Jeff Hagener, Director
Montana Department Fish Wildlife and Parks
On October 1, 2013 I had occasion to drive thru and hike parts of Spotted Dog Wildlife Management Area as part of a bowhunt in HD 215. I have attached a couple of photos to document grazing conditions that Montana Chapter Backcountry Hunters and Anglers do not feel are appropriate for a Wildlife Management Area managed by FWP. We also are compelled to discuss the current motorized uses occurring on the WMA.
As background, I spent 32 years with the US Forest Service, both as fisheries biologist as well as District ranger for 10 years managing roughly 3330,000 acres of western Montana public lands. Both as fisheries biologist and District Ranger, I had extensive experience and exposure to management of livestock as well as the effects of poor management.
We fully understand the current grazing lease was imposed on the Department when the purchase of Spotted Dog lands was finalized. However, it is our understanding that this lease is expiring in the next year or two. The upcoming lease expiration will be an excellent opportunity to get it right next time.

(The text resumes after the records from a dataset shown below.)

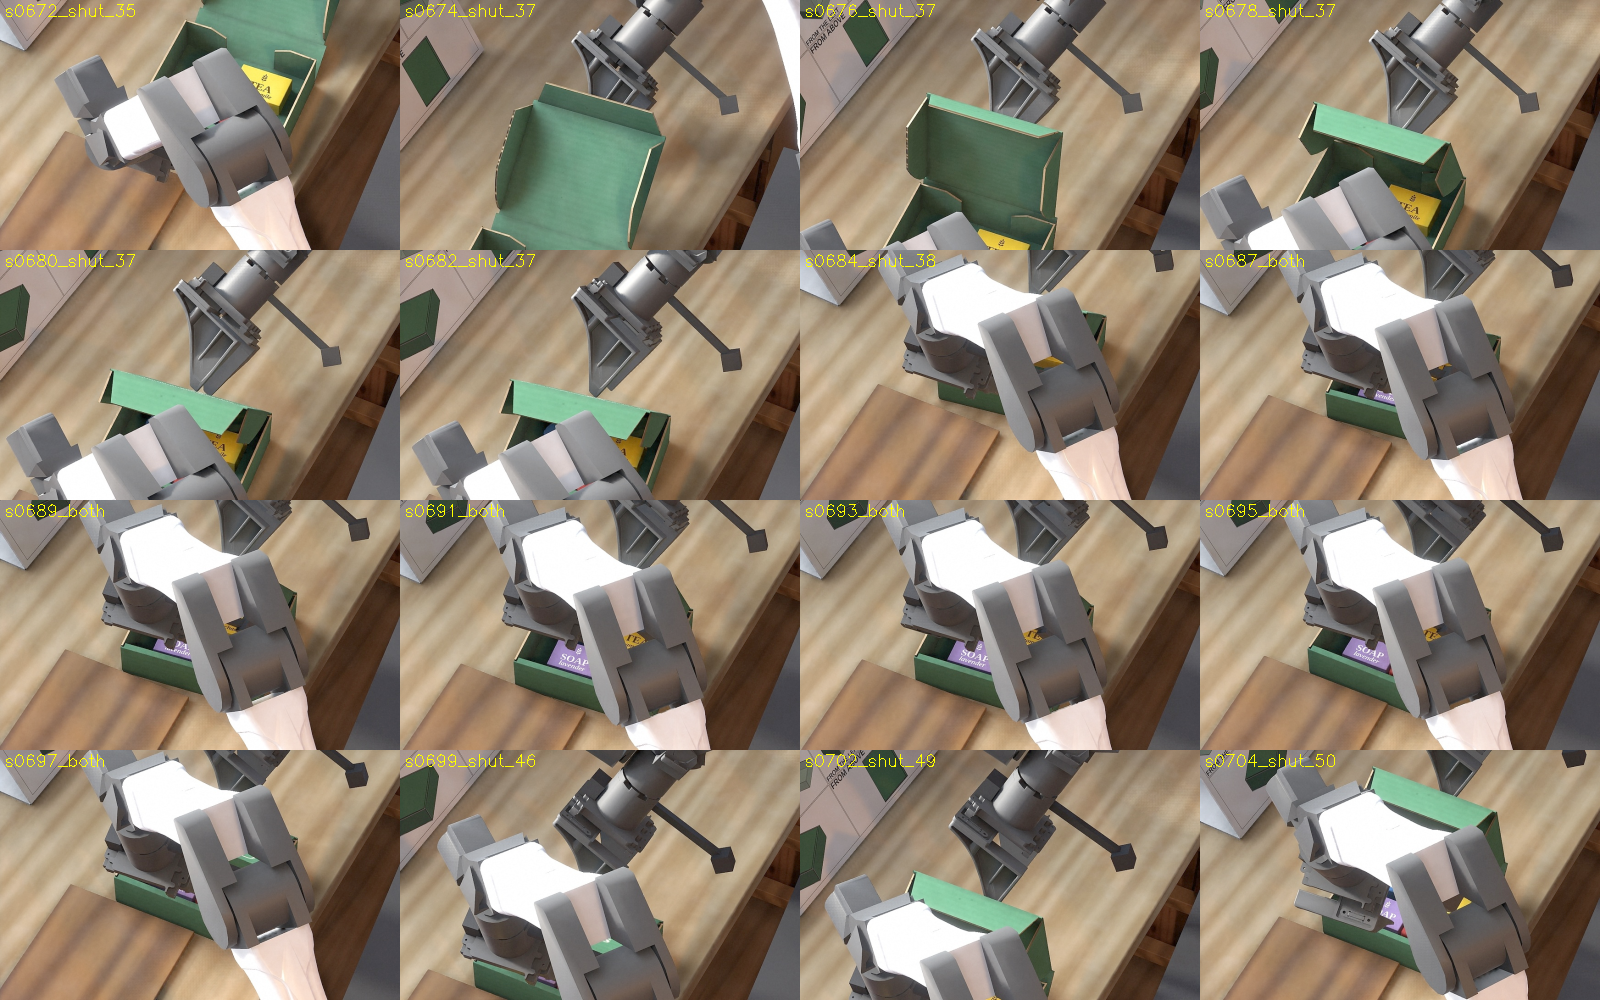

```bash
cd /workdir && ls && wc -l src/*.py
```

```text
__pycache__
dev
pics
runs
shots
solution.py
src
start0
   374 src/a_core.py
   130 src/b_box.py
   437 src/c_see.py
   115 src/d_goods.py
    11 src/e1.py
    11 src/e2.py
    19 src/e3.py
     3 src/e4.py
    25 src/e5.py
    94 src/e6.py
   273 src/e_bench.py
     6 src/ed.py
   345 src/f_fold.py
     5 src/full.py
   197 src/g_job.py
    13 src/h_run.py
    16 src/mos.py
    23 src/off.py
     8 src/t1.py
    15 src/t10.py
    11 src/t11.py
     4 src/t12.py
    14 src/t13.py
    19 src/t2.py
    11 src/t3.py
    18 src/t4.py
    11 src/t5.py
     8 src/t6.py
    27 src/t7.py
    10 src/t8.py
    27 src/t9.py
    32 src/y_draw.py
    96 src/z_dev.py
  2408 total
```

As you can see from the photos, the stream channel condition and alteration by years of mismanagement of cattle has had a devastating effect on channel form, stability and function, and fisheries habitat values. Woody riparian plants expected to be on such a stream are largely gone, replaced by bluegrass and noxious weeds. I would expect that any FWP fisheries biologist would collaborate my opinion on the extreme adverse effects of livestock. At one time I expect this stream had dominantly woody plants such as willow and alder and likely extensive beaver activity in the moderate and low gradient reaches of all the streams on the WMA.
In my experience there is little choice but to remove livestock for some time from riparian areas to restore vegetative and desirable stream conditions. The usual rhetoric of applying rest rotation to solve all grazing issues has not been demonstrated to restore streambanks in such deteriorated conditions. In my opinion, within an FWP managed WMA , all the dependent wildlife and aquatic species need to have priority in stream and riparian management over any livestock grazing. Stream channel experts familiar with restoration expect such channels take 15-20 years of no domestic grazing to restore both channels and woody riparian vegetation.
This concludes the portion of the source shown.